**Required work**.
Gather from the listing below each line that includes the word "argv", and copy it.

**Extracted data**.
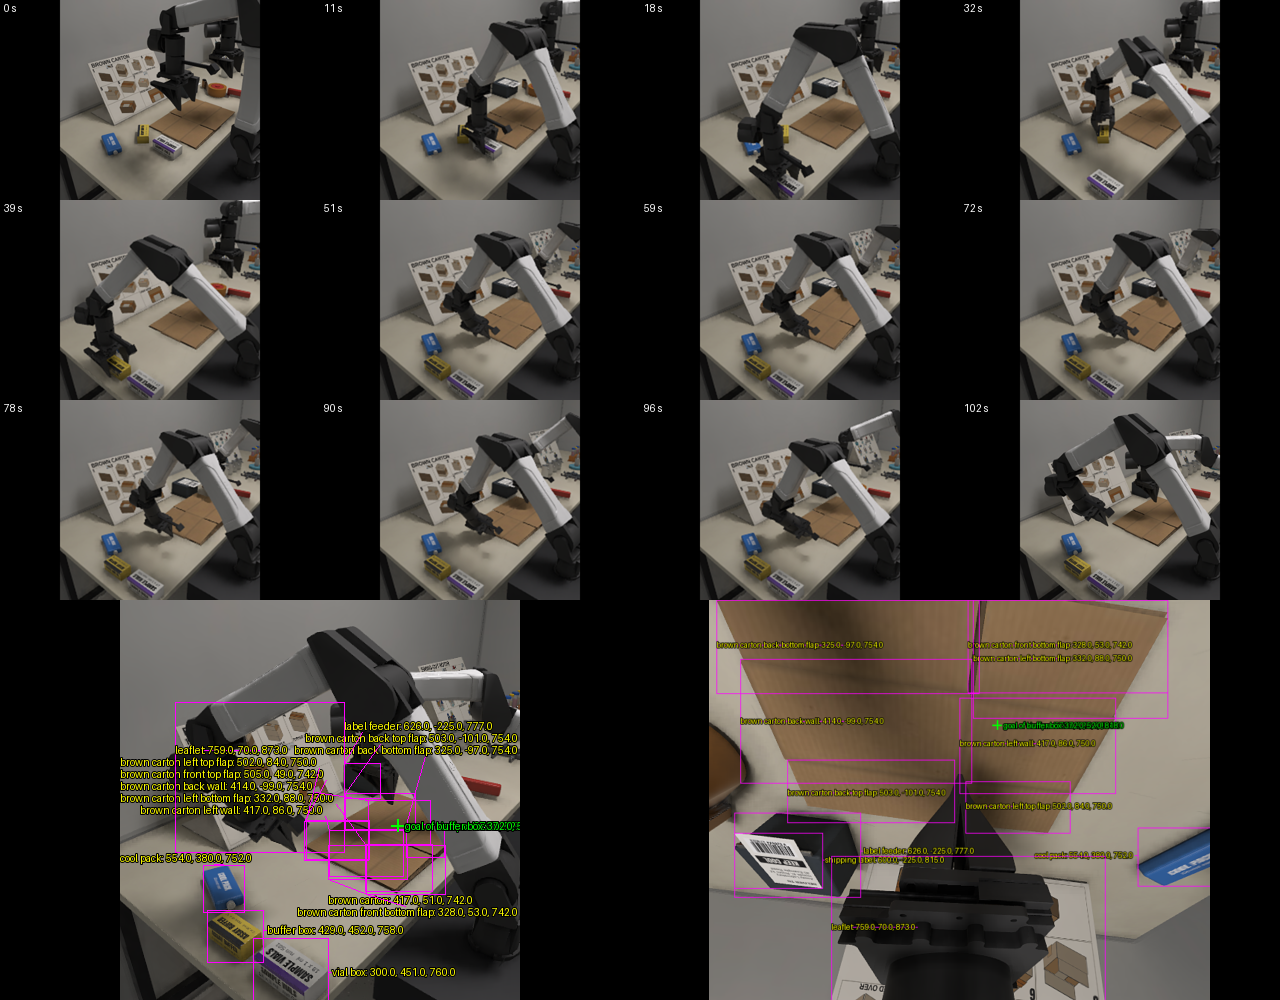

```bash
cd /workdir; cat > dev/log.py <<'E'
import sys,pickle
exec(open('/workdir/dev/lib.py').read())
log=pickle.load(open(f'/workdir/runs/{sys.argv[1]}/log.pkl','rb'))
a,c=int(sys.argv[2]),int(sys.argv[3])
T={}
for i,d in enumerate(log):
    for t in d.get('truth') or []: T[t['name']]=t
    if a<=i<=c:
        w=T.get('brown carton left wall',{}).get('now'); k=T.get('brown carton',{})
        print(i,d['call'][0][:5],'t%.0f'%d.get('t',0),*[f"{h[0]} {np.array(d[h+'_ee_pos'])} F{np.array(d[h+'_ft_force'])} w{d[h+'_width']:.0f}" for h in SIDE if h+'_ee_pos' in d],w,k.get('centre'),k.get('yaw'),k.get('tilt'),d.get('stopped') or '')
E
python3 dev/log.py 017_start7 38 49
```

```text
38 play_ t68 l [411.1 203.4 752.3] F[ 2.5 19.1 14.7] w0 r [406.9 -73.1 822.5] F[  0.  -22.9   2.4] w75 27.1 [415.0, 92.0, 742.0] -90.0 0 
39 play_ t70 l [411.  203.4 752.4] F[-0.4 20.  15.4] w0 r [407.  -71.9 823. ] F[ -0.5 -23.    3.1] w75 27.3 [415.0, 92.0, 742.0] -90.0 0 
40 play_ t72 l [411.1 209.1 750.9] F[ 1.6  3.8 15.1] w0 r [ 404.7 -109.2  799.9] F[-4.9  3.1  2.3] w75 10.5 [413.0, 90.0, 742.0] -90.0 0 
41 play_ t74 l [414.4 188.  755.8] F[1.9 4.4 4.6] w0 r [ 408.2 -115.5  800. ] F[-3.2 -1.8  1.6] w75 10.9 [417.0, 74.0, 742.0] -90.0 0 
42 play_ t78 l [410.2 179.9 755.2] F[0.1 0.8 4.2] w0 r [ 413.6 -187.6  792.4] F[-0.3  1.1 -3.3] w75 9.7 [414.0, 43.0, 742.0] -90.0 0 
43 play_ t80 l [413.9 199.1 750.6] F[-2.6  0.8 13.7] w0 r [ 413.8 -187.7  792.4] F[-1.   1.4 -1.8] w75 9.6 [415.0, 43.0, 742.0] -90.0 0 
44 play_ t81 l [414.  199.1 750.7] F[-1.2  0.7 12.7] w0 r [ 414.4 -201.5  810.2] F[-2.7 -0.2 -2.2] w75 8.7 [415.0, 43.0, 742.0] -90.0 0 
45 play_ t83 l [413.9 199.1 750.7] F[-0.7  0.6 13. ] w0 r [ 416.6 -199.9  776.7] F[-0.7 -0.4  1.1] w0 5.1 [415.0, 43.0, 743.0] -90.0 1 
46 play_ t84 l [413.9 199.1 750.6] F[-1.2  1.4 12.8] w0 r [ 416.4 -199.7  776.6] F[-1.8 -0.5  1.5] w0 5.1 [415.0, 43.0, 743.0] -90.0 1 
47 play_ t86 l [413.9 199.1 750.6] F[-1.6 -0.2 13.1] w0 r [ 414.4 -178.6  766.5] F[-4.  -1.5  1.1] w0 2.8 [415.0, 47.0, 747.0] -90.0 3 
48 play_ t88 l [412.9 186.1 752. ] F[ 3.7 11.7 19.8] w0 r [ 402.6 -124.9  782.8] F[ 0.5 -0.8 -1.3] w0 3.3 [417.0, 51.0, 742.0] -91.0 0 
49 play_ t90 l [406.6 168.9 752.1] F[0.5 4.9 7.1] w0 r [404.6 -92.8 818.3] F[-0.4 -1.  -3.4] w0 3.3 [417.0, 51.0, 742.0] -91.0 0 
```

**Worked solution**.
log=pickle.load(open(f'/workdir/runs/{sys.argv[1]}/log.pkl','rb'))
a,c=int(sys.argv[2]),int(sys.argv[3])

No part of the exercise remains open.